El 22 de agosto se cumple un mes de la muerte de Daniel Pereira, el joven de Villa San Damián, que recibió un puntazo mortal en el corazón. Daniel dejó a cuatro niños sin su papá y a su familia, que en el medio del dolor no puede hacer el duelo por las amenazas constantes que reciben según denunciaron en Tiempo de San Juan.
A Daniel hay cuatro detenidos. Hay dos versiones: por un lado, que lo mataron a golpes para robarle el celular y por el otro, que se trató de un homicidio en riña, como avanza la causa en la Justicia.
“Es un quilombo todo por acá, porque matan a mi hermano y seguimos asustados. Tenemos que vivir encerrados por las amenazas que recibimos”, contó apenado Dante y Diego, hermanos de Daniel. Además deben convivir con que Matías continúa internado en el Hospital Rawson. “Tenemos miedo, no sabemos ahora con que nos vamos a encontrar”, repitieron angustiados.
Los hermanos Pereira (menos Matías) y su cuñado han trabajado siempre juntos, ahora están en una obra de construcción que hay en Chimbas y tras la muerte de Daniel dicen que todo cambió: “No sabes lo que costó trabajar de nuevo porque no estaba él, siempre estábamos juntos.

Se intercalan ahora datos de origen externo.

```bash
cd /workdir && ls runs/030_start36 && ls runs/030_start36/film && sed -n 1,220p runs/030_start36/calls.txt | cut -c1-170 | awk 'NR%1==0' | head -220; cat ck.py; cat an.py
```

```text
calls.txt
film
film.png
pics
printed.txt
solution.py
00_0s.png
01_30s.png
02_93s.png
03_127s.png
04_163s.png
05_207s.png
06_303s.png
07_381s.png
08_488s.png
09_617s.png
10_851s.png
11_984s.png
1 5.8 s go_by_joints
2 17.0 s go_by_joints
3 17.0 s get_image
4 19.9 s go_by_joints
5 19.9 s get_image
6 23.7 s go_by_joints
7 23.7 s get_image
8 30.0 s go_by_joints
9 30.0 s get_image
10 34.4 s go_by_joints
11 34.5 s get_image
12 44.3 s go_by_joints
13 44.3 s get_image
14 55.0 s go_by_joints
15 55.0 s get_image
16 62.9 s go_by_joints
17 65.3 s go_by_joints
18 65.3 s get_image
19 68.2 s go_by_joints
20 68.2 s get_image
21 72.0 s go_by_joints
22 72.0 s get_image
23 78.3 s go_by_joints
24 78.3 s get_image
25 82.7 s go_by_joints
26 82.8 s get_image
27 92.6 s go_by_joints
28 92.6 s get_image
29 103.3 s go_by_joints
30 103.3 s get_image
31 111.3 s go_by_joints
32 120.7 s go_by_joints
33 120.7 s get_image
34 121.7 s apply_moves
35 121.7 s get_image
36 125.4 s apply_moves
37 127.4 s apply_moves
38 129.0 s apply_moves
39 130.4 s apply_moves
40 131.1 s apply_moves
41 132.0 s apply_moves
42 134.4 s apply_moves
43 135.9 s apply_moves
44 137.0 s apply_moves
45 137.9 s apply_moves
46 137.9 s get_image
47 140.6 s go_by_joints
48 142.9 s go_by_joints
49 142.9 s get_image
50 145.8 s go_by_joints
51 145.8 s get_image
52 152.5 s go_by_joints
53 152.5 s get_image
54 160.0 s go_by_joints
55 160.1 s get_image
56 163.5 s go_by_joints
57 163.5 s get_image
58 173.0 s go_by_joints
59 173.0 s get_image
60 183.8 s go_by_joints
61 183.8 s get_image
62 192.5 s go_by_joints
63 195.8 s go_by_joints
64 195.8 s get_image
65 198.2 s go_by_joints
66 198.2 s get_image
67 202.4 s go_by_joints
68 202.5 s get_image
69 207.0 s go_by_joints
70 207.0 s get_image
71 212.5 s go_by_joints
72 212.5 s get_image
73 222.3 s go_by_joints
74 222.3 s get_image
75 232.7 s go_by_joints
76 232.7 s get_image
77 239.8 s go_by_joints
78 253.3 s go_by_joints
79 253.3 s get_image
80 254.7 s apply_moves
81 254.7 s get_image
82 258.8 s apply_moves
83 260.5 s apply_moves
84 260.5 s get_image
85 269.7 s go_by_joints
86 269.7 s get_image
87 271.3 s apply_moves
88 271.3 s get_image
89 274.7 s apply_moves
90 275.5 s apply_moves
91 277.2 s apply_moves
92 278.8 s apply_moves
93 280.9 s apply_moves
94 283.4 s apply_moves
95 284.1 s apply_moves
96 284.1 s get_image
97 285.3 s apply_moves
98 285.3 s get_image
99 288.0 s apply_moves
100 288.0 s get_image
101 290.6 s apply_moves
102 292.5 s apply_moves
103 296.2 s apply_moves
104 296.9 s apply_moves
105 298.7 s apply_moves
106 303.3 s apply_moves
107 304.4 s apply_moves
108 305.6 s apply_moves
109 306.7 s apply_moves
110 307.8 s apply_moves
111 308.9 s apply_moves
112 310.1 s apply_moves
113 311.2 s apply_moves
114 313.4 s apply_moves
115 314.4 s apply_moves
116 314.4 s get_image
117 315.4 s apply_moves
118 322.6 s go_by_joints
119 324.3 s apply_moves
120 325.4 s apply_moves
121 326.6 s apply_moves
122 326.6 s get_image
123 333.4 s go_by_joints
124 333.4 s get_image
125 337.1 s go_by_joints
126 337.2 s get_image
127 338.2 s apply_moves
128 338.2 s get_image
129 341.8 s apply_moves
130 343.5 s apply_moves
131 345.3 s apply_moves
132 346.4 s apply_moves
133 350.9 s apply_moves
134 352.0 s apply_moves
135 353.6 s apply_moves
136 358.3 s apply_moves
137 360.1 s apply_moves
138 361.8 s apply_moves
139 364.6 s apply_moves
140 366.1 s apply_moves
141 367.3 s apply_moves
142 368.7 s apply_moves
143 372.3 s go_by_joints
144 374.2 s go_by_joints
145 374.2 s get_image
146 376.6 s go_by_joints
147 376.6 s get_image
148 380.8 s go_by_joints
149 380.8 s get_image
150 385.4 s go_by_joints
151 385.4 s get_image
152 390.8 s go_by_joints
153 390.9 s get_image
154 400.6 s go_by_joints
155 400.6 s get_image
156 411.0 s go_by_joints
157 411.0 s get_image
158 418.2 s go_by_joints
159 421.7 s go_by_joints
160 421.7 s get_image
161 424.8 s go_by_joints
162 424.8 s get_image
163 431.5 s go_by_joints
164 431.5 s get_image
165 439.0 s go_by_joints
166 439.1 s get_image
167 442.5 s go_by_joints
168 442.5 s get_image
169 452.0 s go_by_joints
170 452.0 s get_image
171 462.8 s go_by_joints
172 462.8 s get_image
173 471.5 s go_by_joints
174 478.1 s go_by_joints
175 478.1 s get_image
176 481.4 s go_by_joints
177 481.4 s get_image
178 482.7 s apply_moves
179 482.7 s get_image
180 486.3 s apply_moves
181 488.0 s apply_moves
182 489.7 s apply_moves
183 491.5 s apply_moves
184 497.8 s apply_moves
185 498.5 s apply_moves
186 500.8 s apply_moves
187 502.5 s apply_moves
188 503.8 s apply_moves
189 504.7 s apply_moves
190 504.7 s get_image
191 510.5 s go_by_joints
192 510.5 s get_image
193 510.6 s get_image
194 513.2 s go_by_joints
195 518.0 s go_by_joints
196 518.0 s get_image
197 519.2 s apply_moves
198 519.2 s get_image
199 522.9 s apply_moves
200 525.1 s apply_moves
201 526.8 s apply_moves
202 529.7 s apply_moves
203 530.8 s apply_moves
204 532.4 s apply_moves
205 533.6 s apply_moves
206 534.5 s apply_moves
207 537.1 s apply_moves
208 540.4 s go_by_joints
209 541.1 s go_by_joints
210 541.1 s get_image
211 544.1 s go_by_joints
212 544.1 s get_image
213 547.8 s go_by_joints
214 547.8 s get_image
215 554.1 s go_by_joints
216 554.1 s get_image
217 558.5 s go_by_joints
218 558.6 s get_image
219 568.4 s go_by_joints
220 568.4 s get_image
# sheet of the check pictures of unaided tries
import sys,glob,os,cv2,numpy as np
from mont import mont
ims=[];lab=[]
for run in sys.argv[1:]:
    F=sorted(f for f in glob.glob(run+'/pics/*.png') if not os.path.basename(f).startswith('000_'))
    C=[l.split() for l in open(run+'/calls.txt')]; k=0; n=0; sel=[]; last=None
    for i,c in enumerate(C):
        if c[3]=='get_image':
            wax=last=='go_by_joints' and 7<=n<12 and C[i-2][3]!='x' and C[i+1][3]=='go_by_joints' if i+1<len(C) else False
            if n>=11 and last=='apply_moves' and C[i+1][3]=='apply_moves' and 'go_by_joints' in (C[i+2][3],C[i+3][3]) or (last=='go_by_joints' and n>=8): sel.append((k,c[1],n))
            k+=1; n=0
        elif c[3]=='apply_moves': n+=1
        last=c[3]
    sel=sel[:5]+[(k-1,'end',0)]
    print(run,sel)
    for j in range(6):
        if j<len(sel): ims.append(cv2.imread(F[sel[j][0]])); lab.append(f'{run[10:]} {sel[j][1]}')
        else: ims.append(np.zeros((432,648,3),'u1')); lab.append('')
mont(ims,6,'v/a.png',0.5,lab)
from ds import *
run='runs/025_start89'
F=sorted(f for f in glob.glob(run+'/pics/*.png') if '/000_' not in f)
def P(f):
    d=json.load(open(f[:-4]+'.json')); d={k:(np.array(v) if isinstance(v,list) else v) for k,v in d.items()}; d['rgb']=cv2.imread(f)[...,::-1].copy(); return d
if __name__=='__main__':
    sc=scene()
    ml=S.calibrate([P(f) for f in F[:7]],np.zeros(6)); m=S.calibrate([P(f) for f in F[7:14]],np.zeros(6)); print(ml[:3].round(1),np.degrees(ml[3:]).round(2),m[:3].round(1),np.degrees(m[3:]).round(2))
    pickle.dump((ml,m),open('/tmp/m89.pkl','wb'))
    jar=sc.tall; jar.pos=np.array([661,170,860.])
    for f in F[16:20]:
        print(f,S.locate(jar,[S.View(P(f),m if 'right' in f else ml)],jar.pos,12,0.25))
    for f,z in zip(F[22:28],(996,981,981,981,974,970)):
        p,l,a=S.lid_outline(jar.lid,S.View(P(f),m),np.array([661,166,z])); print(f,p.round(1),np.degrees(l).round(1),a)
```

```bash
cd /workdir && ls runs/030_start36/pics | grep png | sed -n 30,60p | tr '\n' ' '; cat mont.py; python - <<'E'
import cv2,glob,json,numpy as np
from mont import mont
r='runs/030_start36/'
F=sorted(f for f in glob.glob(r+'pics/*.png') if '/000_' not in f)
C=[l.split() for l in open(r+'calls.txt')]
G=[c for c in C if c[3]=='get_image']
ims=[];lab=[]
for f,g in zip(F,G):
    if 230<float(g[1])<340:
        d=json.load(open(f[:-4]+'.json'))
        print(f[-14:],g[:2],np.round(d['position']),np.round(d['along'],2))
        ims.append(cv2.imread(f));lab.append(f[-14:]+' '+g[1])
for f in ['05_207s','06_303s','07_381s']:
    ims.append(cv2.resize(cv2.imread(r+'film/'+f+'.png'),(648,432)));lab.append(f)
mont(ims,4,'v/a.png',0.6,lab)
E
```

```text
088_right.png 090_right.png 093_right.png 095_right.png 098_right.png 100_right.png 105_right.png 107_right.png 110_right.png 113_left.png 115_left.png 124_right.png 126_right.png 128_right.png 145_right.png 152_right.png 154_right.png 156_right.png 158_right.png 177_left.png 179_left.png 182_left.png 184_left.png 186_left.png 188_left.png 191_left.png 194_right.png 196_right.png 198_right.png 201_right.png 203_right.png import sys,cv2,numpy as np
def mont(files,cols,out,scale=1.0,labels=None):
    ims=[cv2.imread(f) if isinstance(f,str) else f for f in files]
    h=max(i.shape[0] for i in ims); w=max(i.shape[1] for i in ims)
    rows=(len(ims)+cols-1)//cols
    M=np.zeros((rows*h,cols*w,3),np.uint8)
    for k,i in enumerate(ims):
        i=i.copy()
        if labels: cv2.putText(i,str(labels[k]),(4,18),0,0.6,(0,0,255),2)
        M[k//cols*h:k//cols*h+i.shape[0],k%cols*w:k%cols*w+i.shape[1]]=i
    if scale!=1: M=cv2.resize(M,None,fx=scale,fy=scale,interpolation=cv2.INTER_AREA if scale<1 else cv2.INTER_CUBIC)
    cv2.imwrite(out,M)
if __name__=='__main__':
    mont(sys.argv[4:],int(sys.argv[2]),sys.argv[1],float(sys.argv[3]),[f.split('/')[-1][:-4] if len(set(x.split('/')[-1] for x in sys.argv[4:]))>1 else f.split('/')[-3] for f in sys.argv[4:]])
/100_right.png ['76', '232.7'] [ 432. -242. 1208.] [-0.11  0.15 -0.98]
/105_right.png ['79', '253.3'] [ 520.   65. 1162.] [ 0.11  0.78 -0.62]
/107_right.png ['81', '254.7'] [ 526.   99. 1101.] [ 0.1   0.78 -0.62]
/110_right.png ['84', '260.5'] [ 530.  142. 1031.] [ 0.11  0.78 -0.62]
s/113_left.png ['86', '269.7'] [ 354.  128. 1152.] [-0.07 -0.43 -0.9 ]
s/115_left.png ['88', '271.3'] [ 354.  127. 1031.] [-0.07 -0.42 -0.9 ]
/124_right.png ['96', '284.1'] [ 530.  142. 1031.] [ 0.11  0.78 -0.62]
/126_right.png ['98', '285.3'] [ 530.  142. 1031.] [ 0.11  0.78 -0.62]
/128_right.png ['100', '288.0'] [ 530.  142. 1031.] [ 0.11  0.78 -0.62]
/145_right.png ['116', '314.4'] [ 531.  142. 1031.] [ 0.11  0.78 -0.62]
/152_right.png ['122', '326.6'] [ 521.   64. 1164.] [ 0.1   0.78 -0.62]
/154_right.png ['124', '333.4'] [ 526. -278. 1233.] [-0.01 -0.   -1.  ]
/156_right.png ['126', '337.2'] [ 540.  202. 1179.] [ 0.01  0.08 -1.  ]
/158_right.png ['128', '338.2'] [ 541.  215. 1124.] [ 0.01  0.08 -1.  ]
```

Nos dieron una semana de duelo, después de esos 7 días fuimos y no queríamos hacer nada. Imagínate, que ni los lugares donde él siempre estaba no pudimos volver a pasar” contaba con desazón Dante su hermano mayor.
Daniel Pereira, a sus 34 años, se casó una sola vez y se divorció a los años, y con esa mujer tuvo a 4 hijos, el mayor de 13, y la menor de 5 años. Según los dichos de su familia, él siempre contribuyó con la cuota alimentaria y respetaba cada día que podía estar con sus hijos: “Trabajaba para ellos, el contribuía siempre con la cuota alimentaria de todos los meses y los amaba con todo su corazón. Fue todo muy triste para sus hijos, imagínate que cuando el falleció a los días su hija más chica cumplió sus 5 años”, dijo Dante. Su madre describió a Daniel como la alegría del hogar. Sus hermanos recuerdan cada momento que pasaron junto con él: “Llegaba a la casa y ponía música, él era siempre alegre con todos, podía sentarse al lado de cualquiera y charlar como si te conociese de toda la vida” dijo su cuñado.
Su amor por el fútbol, también fue algo muy importante en su vida: “Llegó hasta jugar en la primera de Unión de Villa Krause, jugaba por unos pesos. Además jugó siempre en las liguillas y nunca lo dejó de hacer”, comentó su hermano. Hasta su cuñado entre algunas risas recordó: “Siempre nos invitaba, porque él era el goleador y metía cuatro goles por partido, pero cada vez que nosotros íbamos no metía ni uno”.
El dolor de la ausencia pesa en la familia Pereira, su hermano Dante contó: “Me pongo a escuchar los audios que nos mandabamos con él, estoy horas viendo todo lo que nos hablábamos”. Y más en su mamá, una mujer de poco hablar solo comentó: “Lo espero todavía, para mí no ha muerto, veo su foto y yo sigo hablando con él”. Y con su mirada de tristeza, terminó diciendo: “ No hay palabras y no caigo todavía, siento que él me llama. Pienso que lo voy a ver siempre que me voy para el fondo y que él va a estar ahí”.
El 22 de julio se cumple un mes de su muerte y la causa todavía sigue en curso. En el Quinto Juzgado de Instrucción hace dos semanas fueron hablar los únicos 4 detenidos en la causa, y la caratula que tiene este episodio, por ahora es, homicidio en riña.